TRIBUNNEWS.COM – Puteri Indonesia 1992, Indira Soediro bercerita tentang perjuangan 5 tahun atas wasiat orang tuanya yang digugat oleh adik laki-lakinya.
Izin orang tua diajukan pada tahun 2018, disarikan dari perbincangan dengan Maia Estianti di saluran TV Maya Aleldul yang ditayangkan pada Kamis (27/6/2024).
Ayah Indira meninggal pada tahun 2015 dan ibunya meninggal lebih dulu.
“Tidak masalah setelah orang tua saya meninggal, itu saja. Orang tua saya punya wasiat dan kami menerima hal yang baik,” ujarnya.
Indira tak merinci isi surat wasiatnya yang digugat sang adik.
Katanya juga bukan perang, kalau disebut perang ya tidak. Namun ketika ingin melanggar hak orang lain, hal itu tidak boleh terjadi.
“Menurutku apa yang diwariskan orang tuaku adalah hal yang baik. Aku sangat ingin mewujudkannya karena banyak hal baik yang mempunyai manfaat.”
“Orang tua saya mempercayakan saya pekerjaan pembangunan masjid ini dan sedekah. Sekarang saya tidak bisa melakukannya karena tuntutan hukum sudah diajukan atau dibatalkan.”
Indira berharap bisa duduk bersama saudara-saudaranya untuk menyelesaikan masalah tersebut.
“Yang terpenting adalah hubungan persaudaraan dan persahabatan. Sebaiknya kita duduk bersama dan berdiskusi, tidak saling menuntut, mencari tahu siapa yang salah, hak siapa, tanggung jawab siapa. Tapi semua bisa diselesaikan. Selanjutnya. Jalan damai ,” dia berkata. . Ditunggu partisipasinya dalam FGD UIN Jakarta
Indina baru-baru ini mengikuti Focus Group Discussion (FGD) yang diadakan Fakultas Syariah dan Hukum UIN Syarif Hidayatullah Jakarta bertajuk Implementasi Persetujuan Gender di Peradilan Agama dari Perspektif Hukum di Indonesia. Jumat (28/6/2024).

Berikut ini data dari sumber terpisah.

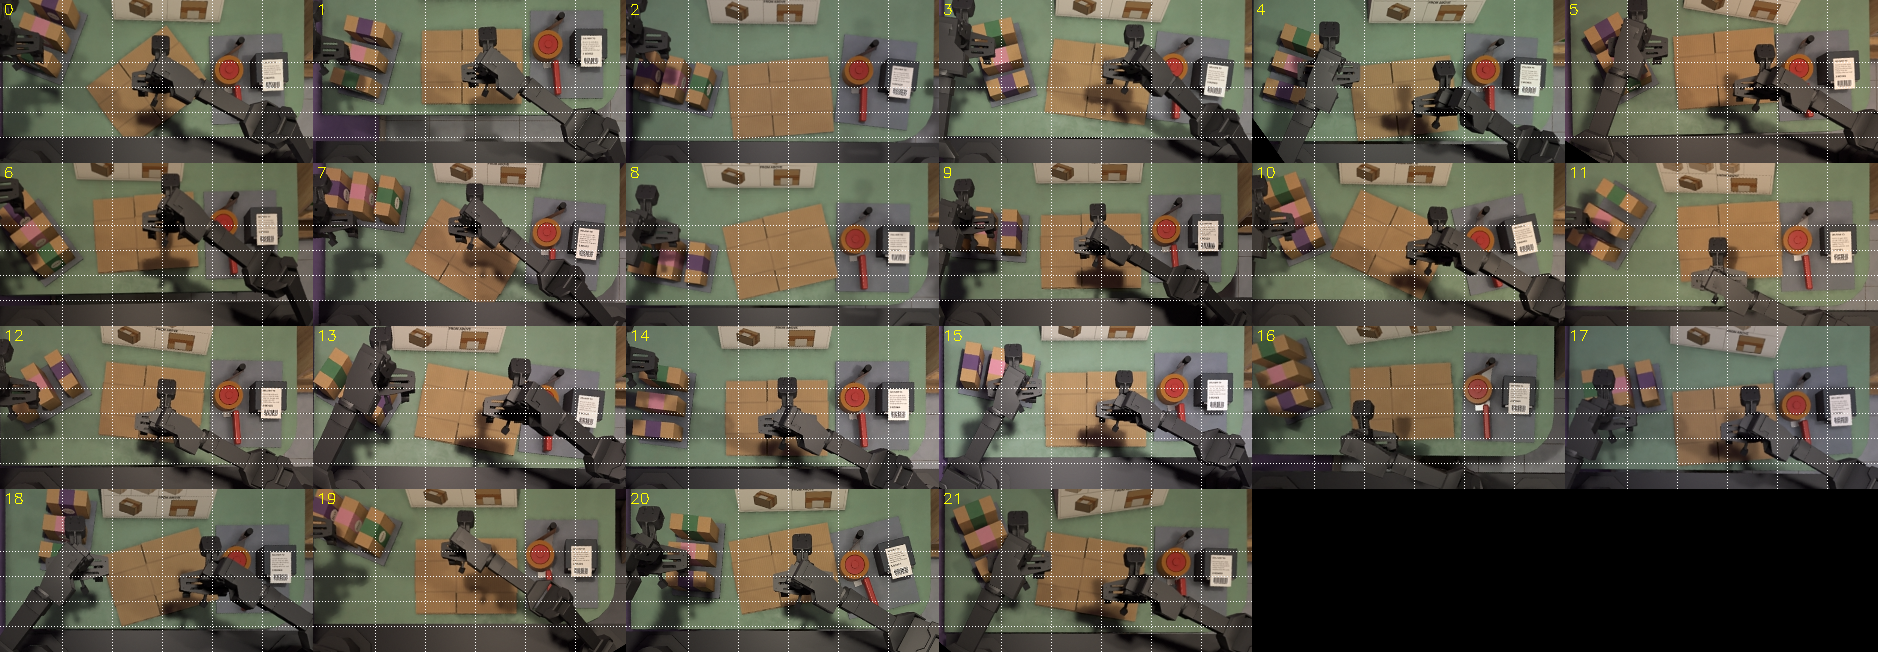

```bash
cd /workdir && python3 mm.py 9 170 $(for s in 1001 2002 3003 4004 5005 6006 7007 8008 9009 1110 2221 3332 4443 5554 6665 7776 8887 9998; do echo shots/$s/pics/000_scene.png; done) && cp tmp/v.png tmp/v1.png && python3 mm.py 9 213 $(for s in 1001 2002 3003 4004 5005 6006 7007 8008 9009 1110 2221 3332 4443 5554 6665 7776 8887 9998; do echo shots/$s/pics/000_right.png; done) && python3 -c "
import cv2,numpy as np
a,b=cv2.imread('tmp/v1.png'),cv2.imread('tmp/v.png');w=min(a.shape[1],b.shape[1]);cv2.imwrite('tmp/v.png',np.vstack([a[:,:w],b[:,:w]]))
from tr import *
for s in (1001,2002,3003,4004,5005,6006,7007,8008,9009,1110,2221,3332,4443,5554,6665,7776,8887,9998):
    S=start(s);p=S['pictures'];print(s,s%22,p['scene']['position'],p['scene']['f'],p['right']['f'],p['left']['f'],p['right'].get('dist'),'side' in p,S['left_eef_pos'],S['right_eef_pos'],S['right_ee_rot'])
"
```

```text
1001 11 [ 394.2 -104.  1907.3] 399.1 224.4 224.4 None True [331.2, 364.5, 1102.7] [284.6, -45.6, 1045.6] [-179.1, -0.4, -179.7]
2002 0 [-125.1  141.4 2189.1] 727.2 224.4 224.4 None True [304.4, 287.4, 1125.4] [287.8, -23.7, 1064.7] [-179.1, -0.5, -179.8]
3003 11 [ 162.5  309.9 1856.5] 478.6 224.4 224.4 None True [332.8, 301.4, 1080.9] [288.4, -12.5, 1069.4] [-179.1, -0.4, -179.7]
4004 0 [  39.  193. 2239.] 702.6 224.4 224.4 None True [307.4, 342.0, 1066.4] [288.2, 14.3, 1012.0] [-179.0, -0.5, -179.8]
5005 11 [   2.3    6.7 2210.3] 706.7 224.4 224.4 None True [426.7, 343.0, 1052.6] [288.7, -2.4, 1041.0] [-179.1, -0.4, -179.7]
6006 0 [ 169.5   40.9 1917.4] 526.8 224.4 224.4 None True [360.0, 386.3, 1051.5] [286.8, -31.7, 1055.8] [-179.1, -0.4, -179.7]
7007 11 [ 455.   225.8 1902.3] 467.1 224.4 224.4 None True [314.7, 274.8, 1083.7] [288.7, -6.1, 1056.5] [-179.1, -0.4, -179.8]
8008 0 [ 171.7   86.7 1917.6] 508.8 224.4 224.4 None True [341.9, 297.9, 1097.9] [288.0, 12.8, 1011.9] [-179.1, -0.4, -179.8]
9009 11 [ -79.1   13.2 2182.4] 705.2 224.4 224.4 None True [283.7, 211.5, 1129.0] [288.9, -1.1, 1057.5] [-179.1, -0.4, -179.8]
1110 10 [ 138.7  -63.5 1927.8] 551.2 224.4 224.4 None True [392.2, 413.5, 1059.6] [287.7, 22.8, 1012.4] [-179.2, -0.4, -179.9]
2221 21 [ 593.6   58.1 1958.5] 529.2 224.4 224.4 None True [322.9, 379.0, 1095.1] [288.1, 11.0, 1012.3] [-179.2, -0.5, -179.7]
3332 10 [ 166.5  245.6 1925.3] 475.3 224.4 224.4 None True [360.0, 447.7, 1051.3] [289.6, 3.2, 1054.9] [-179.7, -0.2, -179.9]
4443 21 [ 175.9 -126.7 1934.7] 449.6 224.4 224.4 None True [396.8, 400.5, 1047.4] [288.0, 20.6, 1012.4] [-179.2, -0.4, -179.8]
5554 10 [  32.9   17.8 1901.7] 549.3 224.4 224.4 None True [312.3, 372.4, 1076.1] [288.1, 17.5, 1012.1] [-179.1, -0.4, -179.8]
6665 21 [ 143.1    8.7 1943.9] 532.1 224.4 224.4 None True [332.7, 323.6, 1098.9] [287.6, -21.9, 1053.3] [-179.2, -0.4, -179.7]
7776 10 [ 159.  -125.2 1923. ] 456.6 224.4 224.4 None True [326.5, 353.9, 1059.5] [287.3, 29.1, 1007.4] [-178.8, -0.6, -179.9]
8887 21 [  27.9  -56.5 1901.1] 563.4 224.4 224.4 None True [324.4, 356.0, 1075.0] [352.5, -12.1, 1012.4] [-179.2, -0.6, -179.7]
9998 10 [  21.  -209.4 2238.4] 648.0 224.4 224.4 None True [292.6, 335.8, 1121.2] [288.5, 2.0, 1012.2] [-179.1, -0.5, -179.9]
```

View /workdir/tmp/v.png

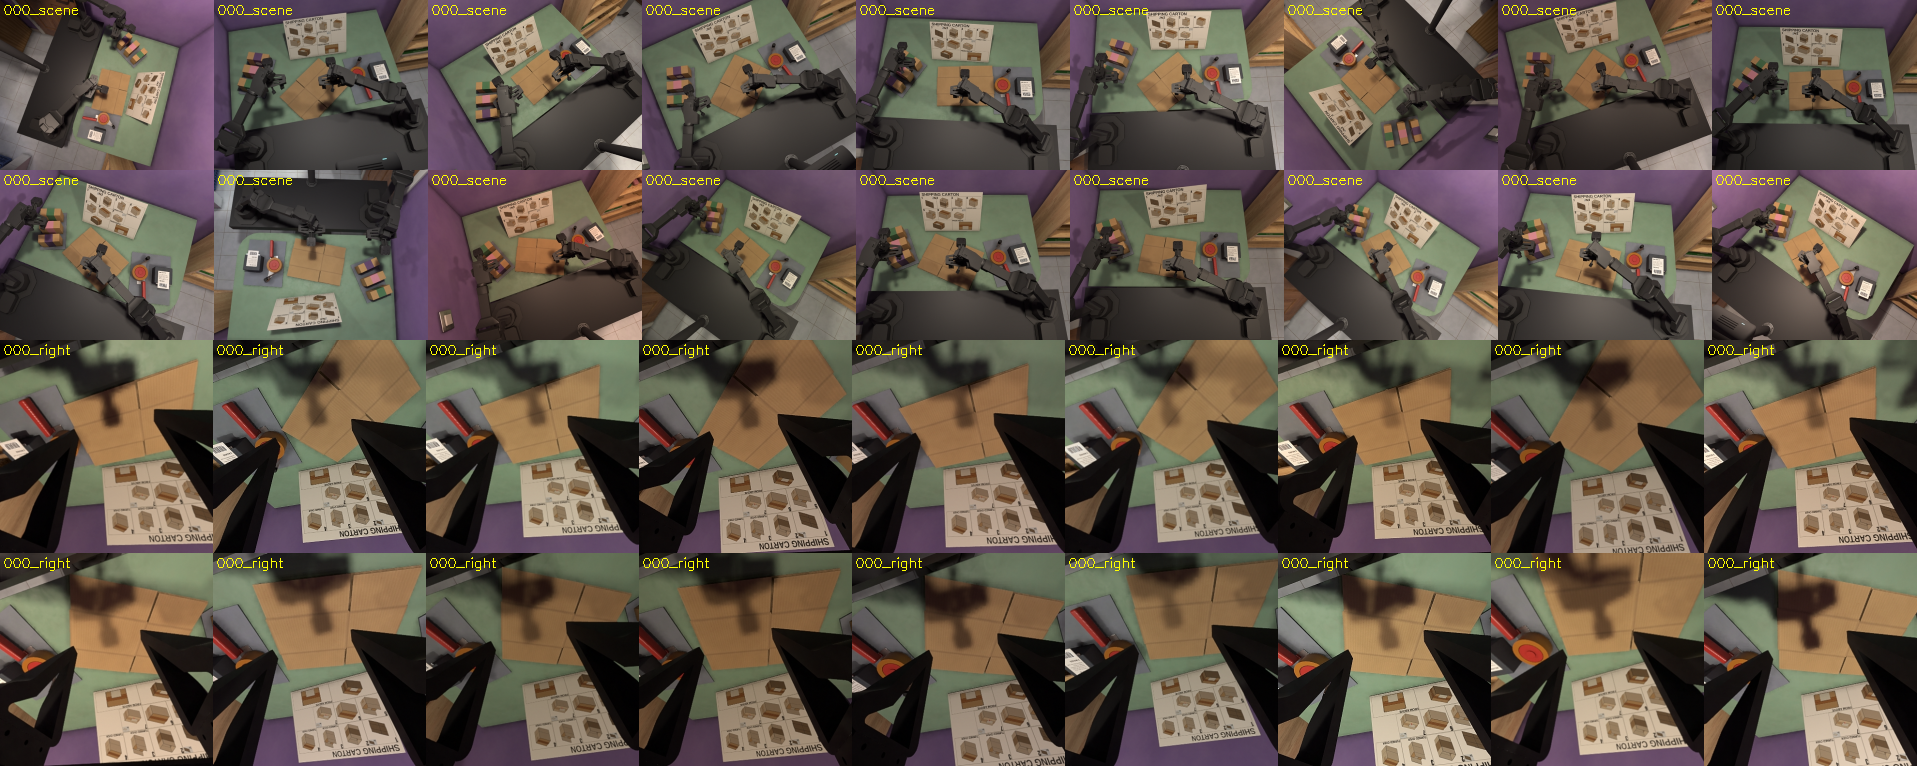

Indira datang ke acara tersebut karena rasa penasarannya terhadap aspek hukum dari permasalahan yang dihadapinya.
Ia merasa puas dan terinspirasi dengan pemaparan para pembicara yang hadir
Diantaranya adalah Wakil Dekan Departemen Syariah dan Hukum, United Nations Jakarta, Profesor Dr. Dr. Kamarusdiana, Wakil Ketua Komisi Fatwa Majelis Ulama Indonesia (MUI) DKI Jakarta, M. Dr. Asmavi Azad, MD
Selain itu, turut hadir pula Ustas Tufik Dama dan Notaris Widaninci Ruslan.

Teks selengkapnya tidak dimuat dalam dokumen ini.